The Supreme Court’s conclusion that the opinion of the plaintiffs’ experts lacked an adequate foundation rested largely on its findings that the evidence presented at the Frye hearing established that perinatal ischemia or hypoxia is the overwhelming cause of PVL and that the testimony of the plaintiffs’ experts did not eliminate other “more likely possible causes” of Lugo’s PVL. In relying upon such reasoning, the Supreme Court, in effect, rendered an assessment as to the ultimate merit of the opinion testimony of the plaintiffs’ experts (see People v Wesley, 83 NY2d at 425). Clearly, numerous factual disagreements between the parties’ experts were highlighted at the Frye hearing, including, but not limited to, the specific appearance of Lugo’s brain MRI abnormalities and their cause. However, these factual disagreements go to the weight to be accorded to the testimony of the plaintiffs’ experts by the trier of fact, and not the admissibility of such testimony (see Jackson v Nutmeg Tech., Inc., 43 AD3d at 602).
Summary Judgment
Finally, in light of our determination that the theory of causation espoused by the plaintiffs’ experts is admissible at trial, we conclude that the Supreme Court improperly granted that *64branch of the defendant’s motion which was for summary judgment dismissing the complaint. Briefly, although the defendant’s expert submissions established, prima facie, that Lugo’s brain damage was not caused by his episode of neonatal hypoglycemia, the plaintiffs, in opposition, raised a triable issue of fact on this point through the submission of admissible expert opinion evidence (see generally Alvarez v Prospect Hosp., 68 NY2d 320, 324 [1986]; Zuckerman v City of New York, 49 NY2d 557, 562 [1980]). Thus, under the particular circumstances of this case, the Supreme Court should have denied that branch of the defendant’s motion which was for summary judgment dismissing the complaint.

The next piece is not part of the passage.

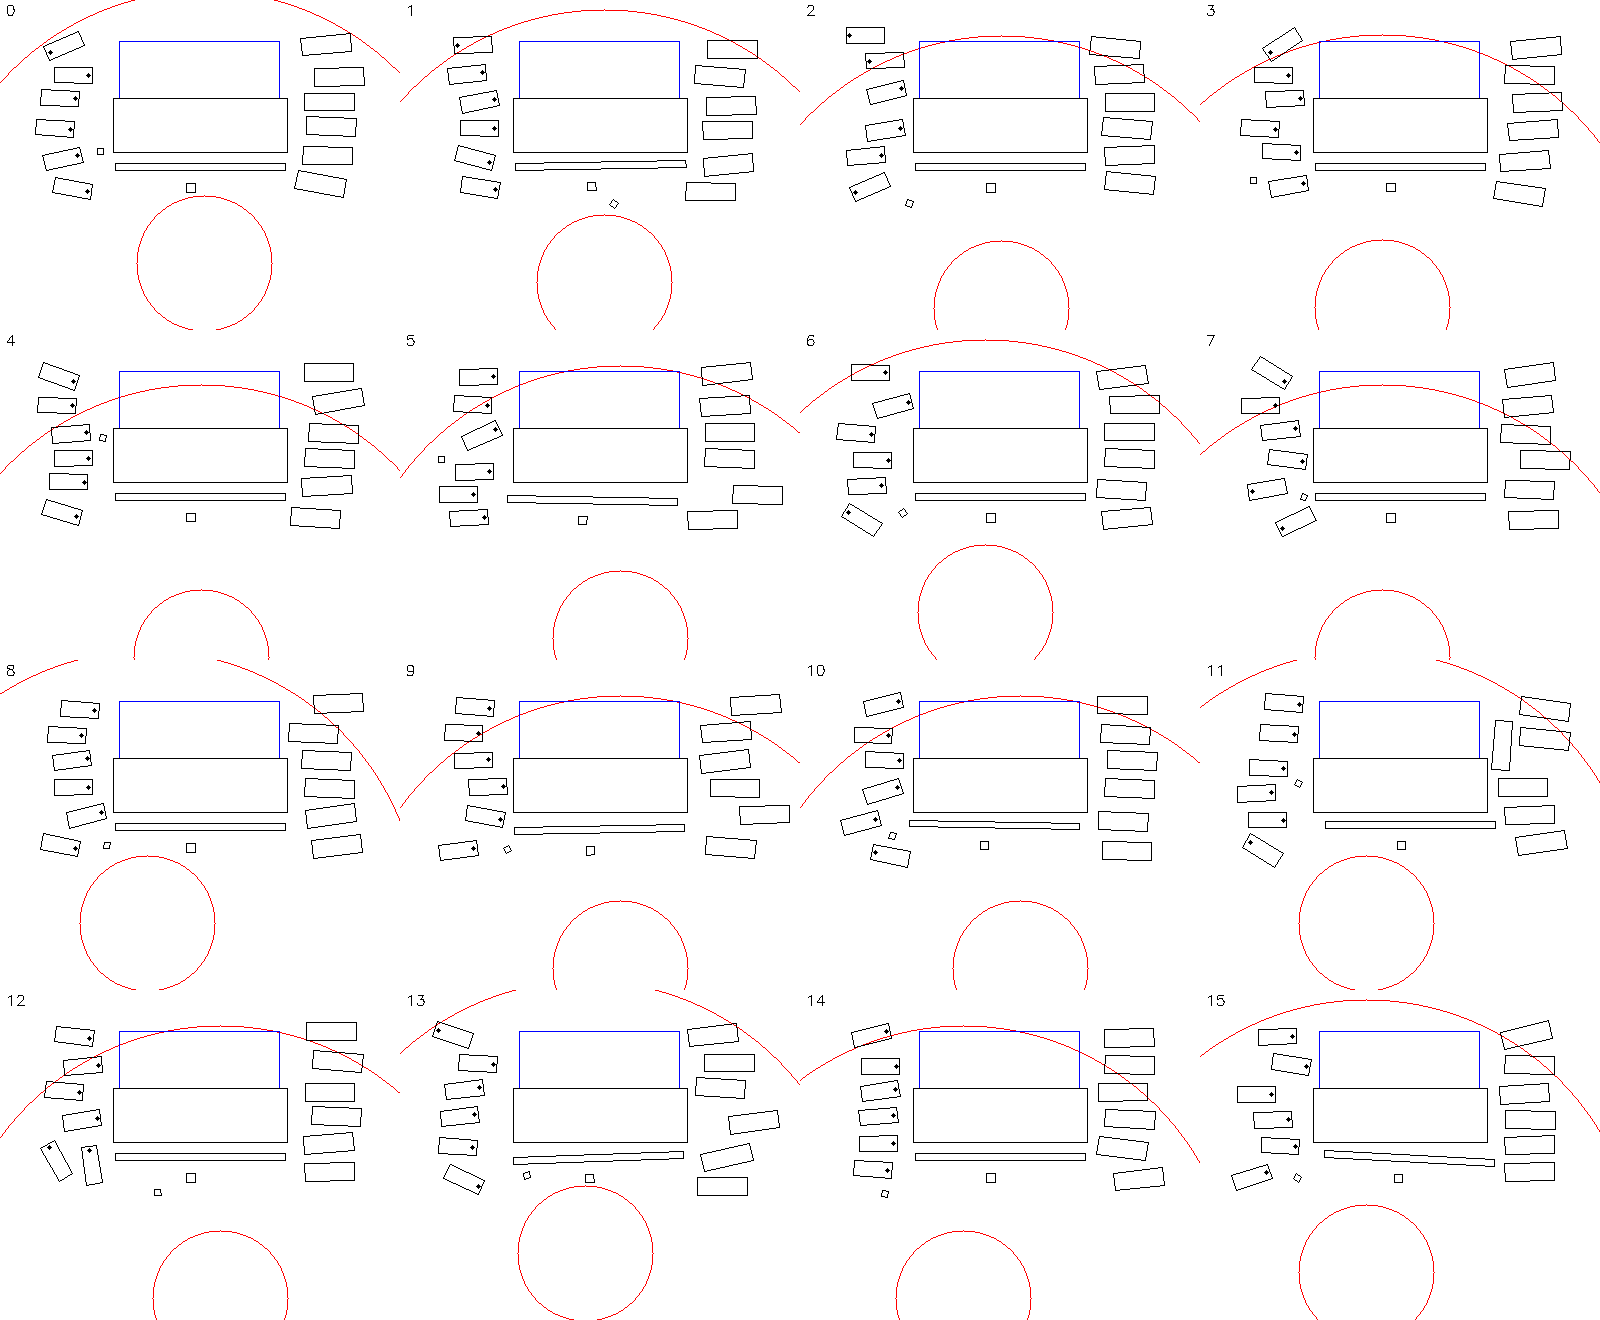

The appeal from the intermediate order must be dismissed because the right of direct appeal therefrom terminated with the entry of judgment in the action (see Matter of Aho, 39 NY2d 241, 248 [1976]). The issues raised on the appeal from the order are brought up for review and have been considered on the appeal from the judgment (see CPLR 5501 [a] [1]).
Accordingly, the judgment is reversed, on the law, that branch of the defendant’s motion which was for summary judgment dismissing the complaint is denied, and the order is modified accordingly.
Rivera, J.E, Florio and Lott, JJ., concur.
Ordered that the appeal from the order is dismissed; and it is further,
Ordered that the judgment is reversed, on the law, that branch of the defendant’s motion which was for summary judgment dismissing the complaint is denied, and the order is modified accordingly; and it is further,
Ordered that one bill of costs is awarded to the appellants.